D'Alembert System: Arithmetic Risk Progression Analysis
Strategy mathematical model verified. Capital risk balanced.
The D'Alembert system is founded on the principle of arithmetic progression in position sizing, where each subsequent step is adjusted by a fixed increment Δ depending on the outcome of the previous iteration. Formally, S(t+1) = S(t) + Δ when X(t) ≤ 0 and S(t+1) = max(S₀, S(t) − Δ) when X(t) > 0, where S₀ is the base position size and Δ is the progression step. The mathematical model of this system is described by a Random Walk on a semi-bounded lattice with a reflecting barrier at point S₀. The stationary distribution of position size S(t) depends on the success probability p and is determined through the balance equation π(s) · p = π(s + Δ) · (1 − p) for s > S₀. The solution of this equation demonstrates that when p < 0.5, the position size tends toward unbounded growth, creating systemic risk.
Comparison of linear (arithmetic) and geometric progressions reveals fundamental differences in capital dynamics.
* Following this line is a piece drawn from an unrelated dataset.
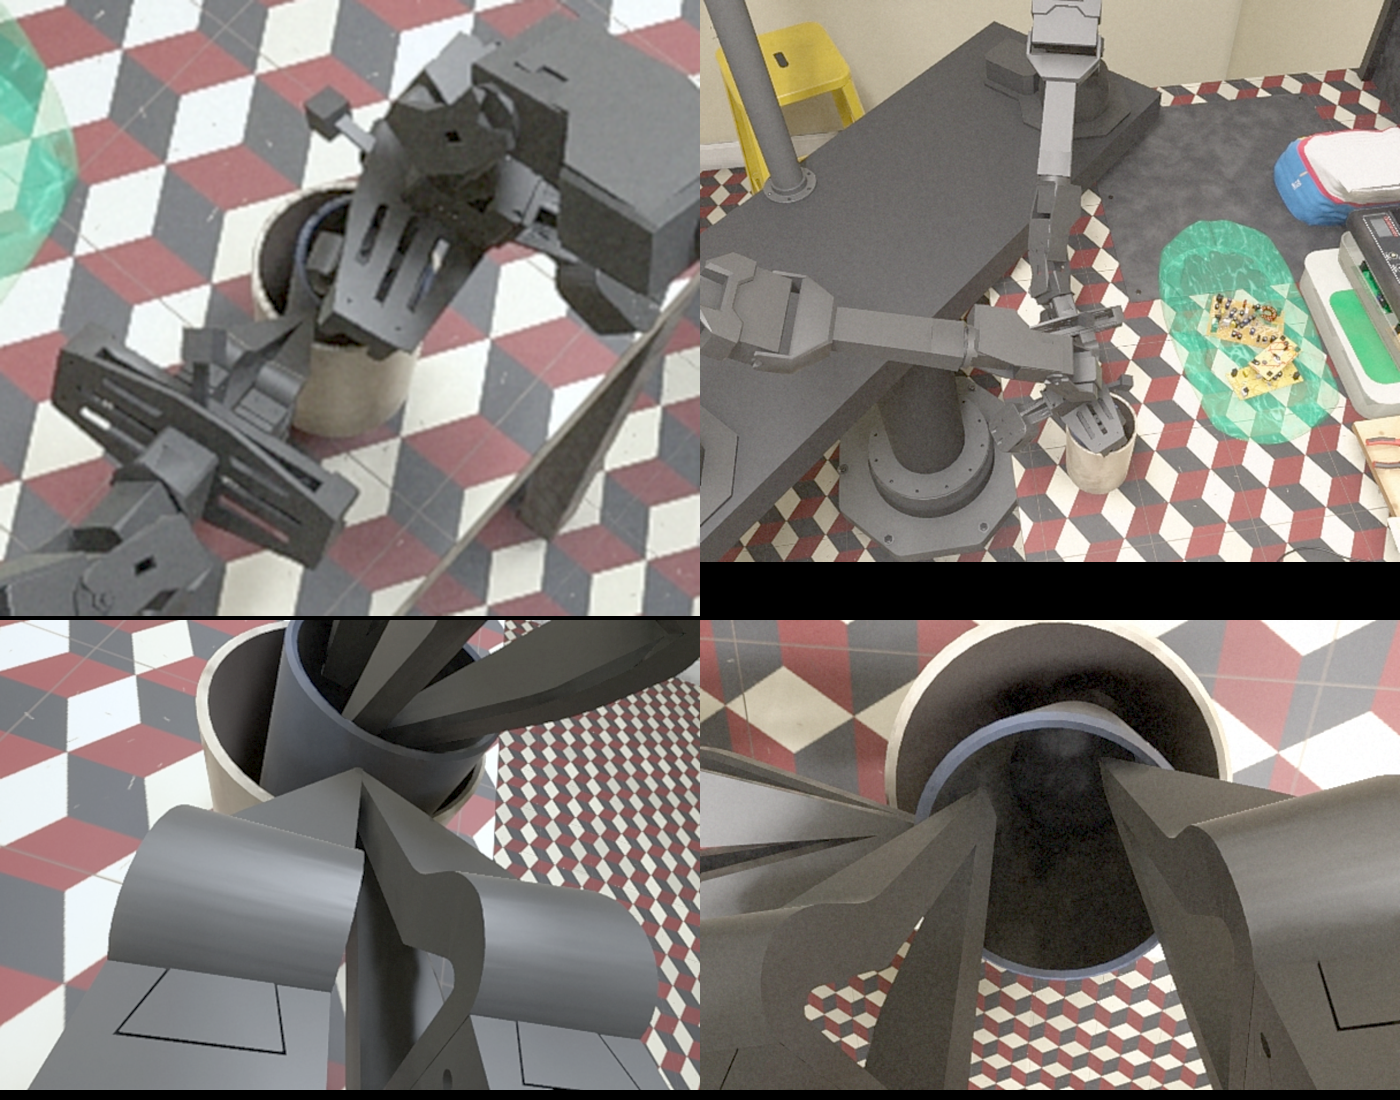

Under arithmetic progression (D'Alembert), the position size after k consecutive failures is S(k) = S₀ + k·Δ, whereas under geometric progression (Martingale) it is S(k) = S₀ · 2ᵏ. The ratio of geometric to arithmetic progression R(k) = S₀ · 2ᵏ / (S₀ + k·Δ) grows exponentially as k → ∞, demonstrating the substantially lower aggressiveness of the D'Alembert system. The maximum position size after a series of 10 failures with S₀ = 1 and Δ = 1 equals 11 for D'Alembert versus 1,024 for Martingale — a difference of 93×. This property renders arithmetic progression considerably more resilient to serial losses, albeit at the cost of slower loss recovery.
The variance profile of the D'Alembert system is characterized by nonlinear dependence on streak length and model parameters. The total variance of the result over N iterations is expressed as Var(Σᵢ S(i)·X(i)), where S(i) is a stochastic process of position size correlated with outcome history. Unlike the Flat Model, where Var = N·S₀²·σ², an additional term arises here due to the covariance between S(i) and X(i). Numerical simulation demonstrates that at p = 0.48 and Δ/S₀ = 0.1, the variance of the D'Alembert system exceeds that of the Flat Model by 35–40% at N = 1,000, yet remains an order of magnitude below the variance of geometric progressions. Analytical computation of the exact variance requires solving a system of recurrence equations, most efficiently accomplished through the generating functions method.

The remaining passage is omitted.